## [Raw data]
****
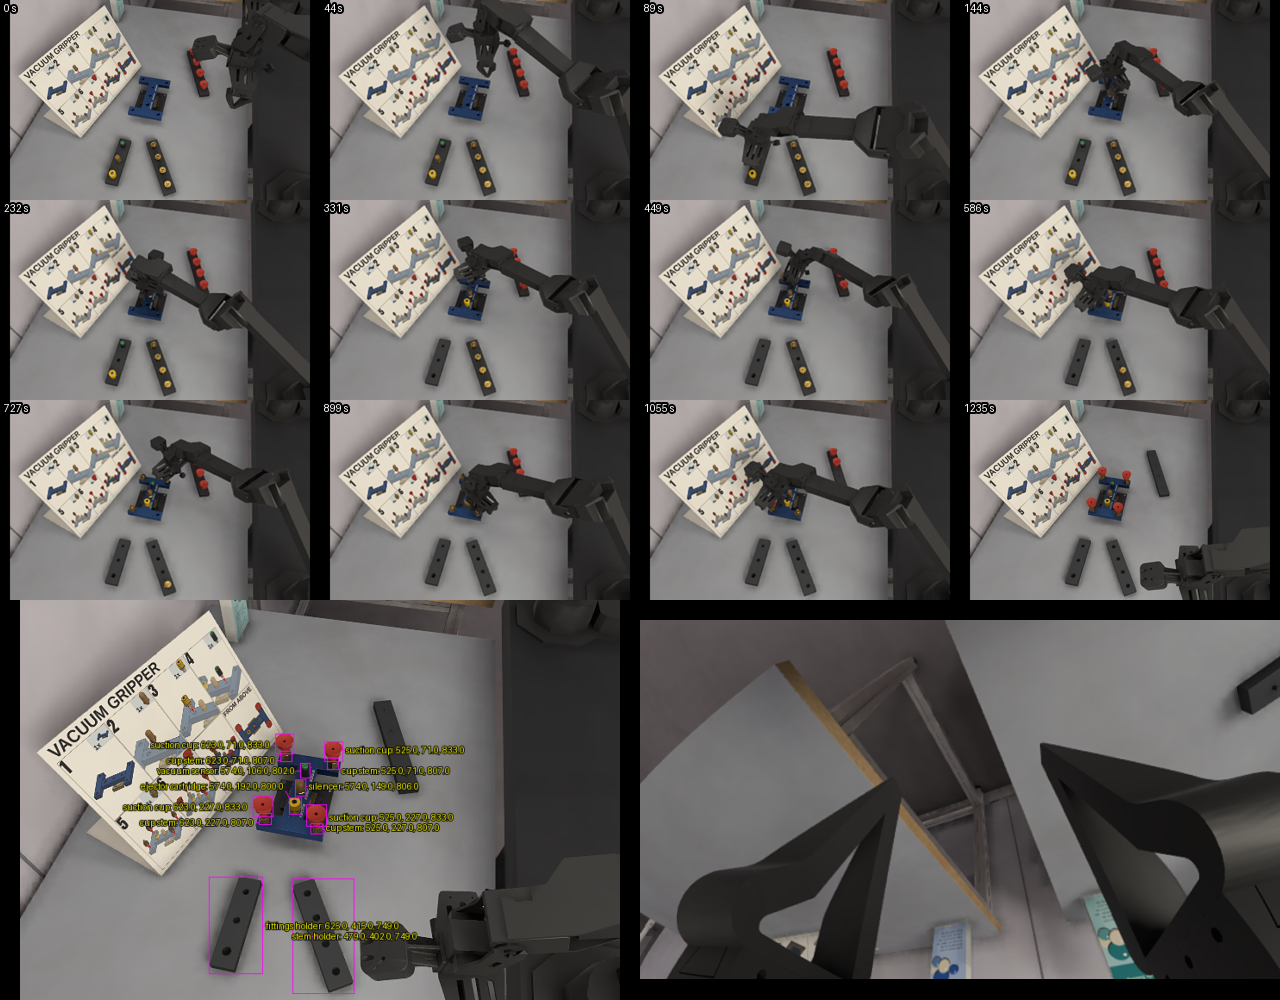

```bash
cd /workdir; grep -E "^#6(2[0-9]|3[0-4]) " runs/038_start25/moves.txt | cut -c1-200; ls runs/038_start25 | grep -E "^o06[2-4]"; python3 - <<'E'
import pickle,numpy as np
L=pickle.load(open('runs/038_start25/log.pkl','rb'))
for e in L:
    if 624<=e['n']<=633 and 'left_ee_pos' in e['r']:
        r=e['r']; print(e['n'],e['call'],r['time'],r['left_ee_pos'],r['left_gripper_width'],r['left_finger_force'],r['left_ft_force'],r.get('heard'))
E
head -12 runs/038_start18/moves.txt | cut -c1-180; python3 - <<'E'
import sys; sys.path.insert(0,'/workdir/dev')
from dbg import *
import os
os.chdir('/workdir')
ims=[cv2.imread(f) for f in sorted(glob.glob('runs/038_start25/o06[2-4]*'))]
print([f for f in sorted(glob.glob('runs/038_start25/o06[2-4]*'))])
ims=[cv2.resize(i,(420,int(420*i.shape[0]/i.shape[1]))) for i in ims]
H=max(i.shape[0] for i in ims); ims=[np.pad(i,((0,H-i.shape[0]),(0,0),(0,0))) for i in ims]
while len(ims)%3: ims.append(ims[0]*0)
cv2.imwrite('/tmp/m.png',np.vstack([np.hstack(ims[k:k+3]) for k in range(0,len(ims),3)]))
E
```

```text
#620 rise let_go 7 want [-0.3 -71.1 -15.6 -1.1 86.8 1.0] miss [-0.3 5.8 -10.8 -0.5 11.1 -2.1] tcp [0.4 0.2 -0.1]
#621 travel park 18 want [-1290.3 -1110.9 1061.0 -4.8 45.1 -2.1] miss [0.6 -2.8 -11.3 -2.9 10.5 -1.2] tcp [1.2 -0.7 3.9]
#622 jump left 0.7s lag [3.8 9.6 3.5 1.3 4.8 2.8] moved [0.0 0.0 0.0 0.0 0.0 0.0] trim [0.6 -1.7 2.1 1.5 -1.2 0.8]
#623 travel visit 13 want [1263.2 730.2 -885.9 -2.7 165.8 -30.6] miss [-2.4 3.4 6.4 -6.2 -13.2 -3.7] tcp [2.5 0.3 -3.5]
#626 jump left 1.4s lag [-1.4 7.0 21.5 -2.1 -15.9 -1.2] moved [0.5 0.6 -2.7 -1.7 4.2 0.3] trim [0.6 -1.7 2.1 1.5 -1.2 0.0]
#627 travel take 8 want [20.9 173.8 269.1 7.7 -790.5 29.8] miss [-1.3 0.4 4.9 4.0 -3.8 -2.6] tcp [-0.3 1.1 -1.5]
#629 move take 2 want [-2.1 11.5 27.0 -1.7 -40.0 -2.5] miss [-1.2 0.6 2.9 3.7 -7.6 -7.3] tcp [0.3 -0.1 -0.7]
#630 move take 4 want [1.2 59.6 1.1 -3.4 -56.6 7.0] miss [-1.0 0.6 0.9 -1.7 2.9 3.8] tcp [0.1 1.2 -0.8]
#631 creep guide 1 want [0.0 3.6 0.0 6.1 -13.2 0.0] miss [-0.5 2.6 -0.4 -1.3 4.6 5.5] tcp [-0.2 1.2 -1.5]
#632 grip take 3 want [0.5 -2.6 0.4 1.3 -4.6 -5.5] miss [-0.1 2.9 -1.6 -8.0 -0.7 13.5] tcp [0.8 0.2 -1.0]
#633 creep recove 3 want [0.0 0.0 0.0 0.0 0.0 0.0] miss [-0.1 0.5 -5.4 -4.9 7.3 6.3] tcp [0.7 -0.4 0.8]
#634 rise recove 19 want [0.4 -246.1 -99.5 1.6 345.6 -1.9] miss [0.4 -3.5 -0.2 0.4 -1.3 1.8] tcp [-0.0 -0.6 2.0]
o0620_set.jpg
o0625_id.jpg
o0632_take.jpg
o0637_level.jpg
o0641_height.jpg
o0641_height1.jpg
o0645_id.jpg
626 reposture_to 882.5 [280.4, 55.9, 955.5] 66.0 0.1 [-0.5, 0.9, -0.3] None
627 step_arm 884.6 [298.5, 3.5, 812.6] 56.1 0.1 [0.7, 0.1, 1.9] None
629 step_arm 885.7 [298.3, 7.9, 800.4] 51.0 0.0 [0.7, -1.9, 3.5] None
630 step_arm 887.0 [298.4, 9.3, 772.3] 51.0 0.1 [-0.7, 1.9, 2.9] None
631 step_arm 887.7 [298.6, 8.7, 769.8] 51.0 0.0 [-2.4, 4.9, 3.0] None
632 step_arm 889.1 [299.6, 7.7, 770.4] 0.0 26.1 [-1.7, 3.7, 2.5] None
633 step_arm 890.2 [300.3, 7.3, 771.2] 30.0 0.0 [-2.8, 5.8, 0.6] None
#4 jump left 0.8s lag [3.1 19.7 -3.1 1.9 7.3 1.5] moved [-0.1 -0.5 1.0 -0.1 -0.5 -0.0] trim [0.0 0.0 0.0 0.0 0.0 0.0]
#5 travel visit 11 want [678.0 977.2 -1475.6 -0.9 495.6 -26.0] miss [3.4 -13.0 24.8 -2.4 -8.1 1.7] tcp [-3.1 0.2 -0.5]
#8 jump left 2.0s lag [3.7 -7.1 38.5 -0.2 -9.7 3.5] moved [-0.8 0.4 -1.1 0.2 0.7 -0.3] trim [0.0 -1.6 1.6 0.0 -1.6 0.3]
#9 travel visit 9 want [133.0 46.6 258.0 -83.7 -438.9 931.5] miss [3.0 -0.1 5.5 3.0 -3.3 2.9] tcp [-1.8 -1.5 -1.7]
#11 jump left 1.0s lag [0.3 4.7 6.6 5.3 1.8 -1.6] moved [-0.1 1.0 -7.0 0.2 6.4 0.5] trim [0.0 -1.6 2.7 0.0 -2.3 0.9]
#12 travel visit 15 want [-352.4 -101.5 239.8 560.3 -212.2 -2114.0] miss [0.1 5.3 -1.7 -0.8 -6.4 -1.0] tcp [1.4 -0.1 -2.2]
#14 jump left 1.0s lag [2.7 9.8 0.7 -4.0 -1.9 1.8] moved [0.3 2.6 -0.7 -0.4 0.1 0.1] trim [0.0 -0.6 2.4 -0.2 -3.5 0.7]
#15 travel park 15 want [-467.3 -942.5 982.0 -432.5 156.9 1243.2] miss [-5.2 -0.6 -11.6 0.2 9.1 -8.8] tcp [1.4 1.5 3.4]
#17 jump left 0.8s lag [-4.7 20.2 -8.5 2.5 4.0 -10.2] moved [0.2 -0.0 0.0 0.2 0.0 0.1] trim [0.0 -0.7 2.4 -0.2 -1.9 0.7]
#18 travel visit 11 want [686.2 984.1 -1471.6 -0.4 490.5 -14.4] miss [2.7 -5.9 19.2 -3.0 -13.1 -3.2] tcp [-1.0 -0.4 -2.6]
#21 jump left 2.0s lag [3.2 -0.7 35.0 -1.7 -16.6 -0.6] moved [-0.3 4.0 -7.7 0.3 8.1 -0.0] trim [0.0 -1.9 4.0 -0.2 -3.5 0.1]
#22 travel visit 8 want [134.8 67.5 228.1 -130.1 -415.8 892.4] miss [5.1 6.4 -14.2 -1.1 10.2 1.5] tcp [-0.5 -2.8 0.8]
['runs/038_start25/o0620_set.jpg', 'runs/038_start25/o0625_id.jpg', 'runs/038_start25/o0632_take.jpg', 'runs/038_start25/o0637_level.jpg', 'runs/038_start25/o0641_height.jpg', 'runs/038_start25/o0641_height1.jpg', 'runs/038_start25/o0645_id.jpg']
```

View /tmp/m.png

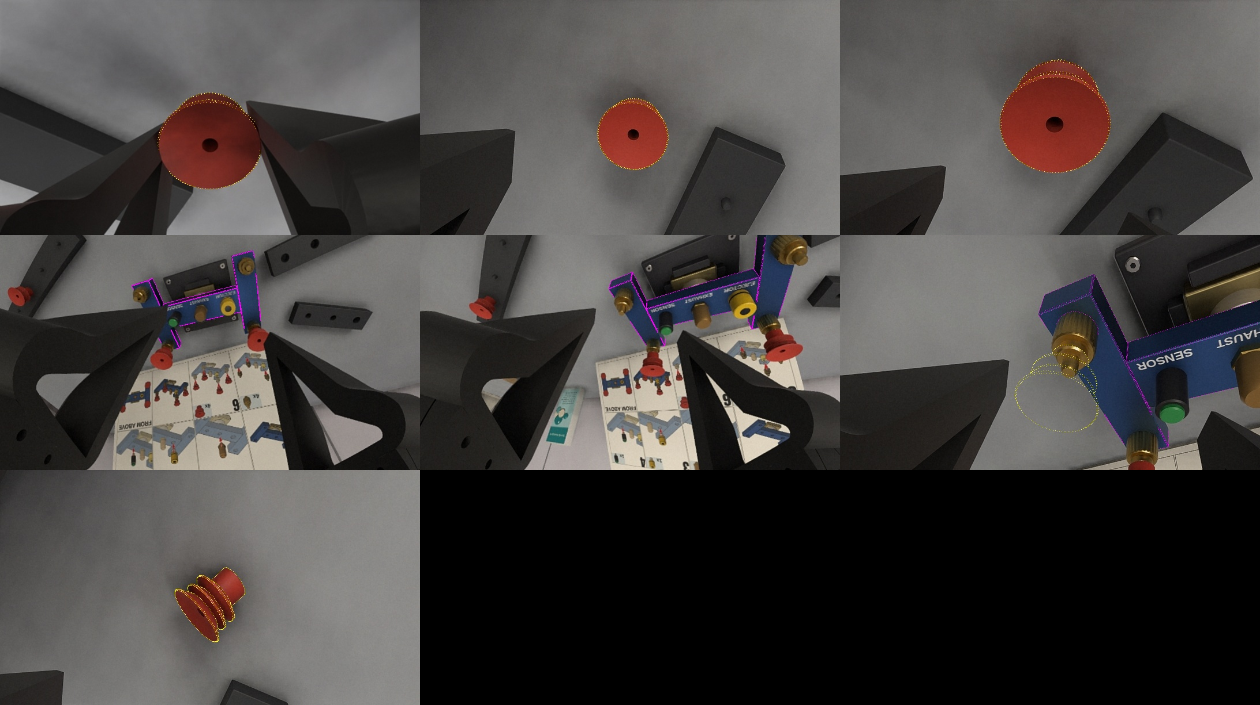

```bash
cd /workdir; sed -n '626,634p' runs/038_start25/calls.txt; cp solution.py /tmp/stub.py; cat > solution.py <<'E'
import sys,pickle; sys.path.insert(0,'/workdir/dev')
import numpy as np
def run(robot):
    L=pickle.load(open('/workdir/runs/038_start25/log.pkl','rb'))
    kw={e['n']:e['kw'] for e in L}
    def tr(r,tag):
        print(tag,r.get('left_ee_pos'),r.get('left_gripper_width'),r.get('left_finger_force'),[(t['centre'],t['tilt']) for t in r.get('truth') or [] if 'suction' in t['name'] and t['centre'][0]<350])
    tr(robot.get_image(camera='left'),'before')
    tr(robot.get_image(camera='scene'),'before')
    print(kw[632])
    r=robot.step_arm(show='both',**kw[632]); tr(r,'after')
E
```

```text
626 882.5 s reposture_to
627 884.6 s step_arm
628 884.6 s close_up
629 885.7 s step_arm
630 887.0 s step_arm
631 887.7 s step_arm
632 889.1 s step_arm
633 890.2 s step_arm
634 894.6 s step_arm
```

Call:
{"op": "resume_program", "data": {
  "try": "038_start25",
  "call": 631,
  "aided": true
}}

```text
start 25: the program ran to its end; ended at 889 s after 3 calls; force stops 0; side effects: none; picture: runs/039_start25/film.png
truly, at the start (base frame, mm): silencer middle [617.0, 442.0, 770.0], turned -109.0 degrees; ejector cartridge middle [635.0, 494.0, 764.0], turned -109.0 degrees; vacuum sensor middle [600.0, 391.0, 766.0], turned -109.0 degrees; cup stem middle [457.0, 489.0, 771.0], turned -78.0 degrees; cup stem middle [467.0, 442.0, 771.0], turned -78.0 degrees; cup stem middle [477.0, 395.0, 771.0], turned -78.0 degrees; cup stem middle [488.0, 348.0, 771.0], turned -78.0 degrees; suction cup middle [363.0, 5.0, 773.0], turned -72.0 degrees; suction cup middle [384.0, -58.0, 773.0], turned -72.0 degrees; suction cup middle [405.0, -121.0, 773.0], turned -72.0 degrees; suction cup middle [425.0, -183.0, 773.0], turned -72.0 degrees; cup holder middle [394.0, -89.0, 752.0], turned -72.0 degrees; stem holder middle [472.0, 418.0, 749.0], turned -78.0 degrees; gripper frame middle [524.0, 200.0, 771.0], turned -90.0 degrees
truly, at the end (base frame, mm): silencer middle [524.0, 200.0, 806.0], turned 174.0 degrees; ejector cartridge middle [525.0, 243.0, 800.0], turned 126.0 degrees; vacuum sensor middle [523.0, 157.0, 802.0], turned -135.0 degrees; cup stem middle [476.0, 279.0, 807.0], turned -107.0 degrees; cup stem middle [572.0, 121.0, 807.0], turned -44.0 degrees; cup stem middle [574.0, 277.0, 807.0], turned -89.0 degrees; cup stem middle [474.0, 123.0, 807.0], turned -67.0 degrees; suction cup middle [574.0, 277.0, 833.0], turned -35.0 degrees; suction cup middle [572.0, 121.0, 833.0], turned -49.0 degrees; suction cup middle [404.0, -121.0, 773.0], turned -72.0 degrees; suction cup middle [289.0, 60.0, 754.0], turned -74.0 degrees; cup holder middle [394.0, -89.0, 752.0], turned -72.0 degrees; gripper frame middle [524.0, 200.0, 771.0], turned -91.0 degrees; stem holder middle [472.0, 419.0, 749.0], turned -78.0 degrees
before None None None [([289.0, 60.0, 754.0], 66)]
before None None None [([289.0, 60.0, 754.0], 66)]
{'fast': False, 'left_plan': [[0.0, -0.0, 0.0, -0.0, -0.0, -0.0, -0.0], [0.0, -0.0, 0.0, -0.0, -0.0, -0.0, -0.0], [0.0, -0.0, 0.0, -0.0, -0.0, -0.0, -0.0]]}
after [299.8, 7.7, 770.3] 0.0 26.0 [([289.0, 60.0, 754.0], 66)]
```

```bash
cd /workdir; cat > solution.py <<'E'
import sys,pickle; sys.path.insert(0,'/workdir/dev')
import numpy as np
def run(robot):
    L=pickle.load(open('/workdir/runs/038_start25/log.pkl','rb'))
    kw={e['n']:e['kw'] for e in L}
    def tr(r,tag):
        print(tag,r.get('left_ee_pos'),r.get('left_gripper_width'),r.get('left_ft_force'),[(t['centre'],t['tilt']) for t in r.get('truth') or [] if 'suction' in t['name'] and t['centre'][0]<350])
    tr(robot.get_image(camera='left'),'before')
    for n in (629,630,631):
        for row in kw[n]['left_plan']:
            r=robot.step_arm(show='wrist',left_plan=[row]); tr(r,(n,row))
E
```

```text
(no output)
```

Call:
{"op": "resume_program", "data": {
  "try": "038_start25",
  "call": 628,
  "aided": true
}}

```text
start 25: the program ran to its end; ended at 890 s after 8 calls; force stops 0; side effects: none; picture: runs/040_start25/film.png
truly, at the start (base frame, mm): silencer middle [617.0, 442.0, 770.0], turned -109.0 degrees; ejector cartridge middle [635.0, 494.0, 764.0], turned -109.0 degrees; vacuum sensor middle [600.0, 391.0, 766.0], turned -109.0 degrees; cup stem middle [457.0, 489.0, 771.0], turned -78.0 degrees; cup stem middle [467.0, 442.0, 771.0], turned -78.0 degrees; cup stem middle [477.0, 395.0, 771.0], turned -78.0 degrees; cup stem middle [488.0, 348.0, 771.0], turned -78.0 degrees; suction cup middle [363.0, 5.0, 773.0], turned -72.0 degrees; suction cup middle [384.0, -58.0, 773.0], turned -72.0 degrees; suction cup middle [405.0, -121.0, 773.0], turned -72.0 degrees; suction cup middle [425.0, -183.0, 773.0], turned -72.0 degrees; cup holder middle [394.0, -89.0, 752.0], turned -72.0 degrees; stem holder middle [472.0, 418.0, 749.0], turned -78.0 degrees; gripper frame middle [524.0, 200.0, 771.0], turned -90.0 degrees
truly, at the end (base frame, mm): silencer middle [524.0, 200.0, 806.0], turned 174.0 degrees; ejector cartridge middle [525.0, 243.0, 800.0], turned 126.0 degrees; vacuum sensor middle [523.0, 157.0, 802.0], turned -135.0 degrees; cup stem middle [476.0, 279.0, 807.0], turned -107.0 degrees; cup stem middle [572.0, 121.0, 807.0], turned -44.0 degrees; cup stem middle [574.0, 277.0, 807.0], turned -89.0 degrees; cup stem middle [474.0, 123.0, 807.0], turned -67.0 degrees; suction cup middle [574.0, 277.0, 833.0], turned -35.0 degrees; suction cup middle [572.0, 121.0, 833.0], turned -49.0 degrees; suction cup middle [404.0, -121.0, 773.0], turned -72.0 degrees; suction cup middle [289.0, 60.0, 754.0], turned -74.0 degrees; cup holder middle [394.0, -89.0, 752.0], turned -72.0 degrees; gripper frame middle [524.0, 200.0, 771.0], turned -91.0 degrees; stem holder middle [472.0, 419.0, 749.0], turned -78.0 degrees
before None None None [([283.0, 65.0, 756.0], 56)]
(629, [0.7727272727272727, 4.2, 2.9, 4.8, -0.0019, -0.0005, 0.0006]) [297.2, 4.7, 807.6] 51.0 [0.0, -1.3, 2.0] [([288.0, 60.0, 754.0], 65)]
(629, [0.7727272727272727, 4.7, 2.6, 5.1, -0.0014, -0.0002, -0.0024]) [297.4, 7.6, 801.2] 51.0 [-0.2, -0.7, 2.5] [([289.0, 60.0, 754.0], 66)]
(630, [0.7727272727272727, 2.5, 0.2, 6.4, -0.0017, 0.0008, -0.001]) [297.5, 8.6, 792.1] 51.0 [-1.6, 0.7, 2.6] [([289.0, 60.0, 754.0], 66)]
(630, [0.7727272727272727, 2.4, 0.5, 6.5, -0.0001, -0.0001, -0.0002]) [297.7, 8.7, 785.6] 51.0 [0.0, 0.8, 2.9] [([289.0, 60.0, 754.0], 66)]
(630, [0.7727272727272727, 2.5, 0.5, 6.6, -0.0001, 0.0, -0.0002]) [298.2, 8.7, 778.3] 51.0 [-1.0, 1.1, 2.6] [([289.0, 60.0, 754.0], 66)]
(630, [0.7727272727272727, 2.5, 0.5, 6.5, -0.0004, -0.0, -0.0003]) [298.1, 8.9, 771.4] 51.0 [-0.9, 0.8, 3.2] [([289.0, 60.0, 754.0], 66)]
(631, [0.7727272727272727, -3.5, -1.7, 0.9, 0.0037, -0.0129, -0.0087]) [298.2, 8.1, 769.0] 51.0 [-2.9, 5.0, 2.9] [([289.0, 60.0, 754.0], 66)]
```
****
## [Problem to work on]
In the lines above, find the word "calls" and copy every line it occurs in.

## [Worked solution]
cd /workdir; sed -n '626,634p' runs/038_start25/calls.txt; cp solution.py /tmp/stub.py; cat > solution.py <<'E'
start 25: the program ran to its end; ended at 889 s after 3 calls; force stops 0; side effects: none; picture: runs/039_start25/film.png
start 25: the program ran to its end; ended at 890 s after 8 calls; force stops 0; side effects: none; picture: runs/040_start25/film.png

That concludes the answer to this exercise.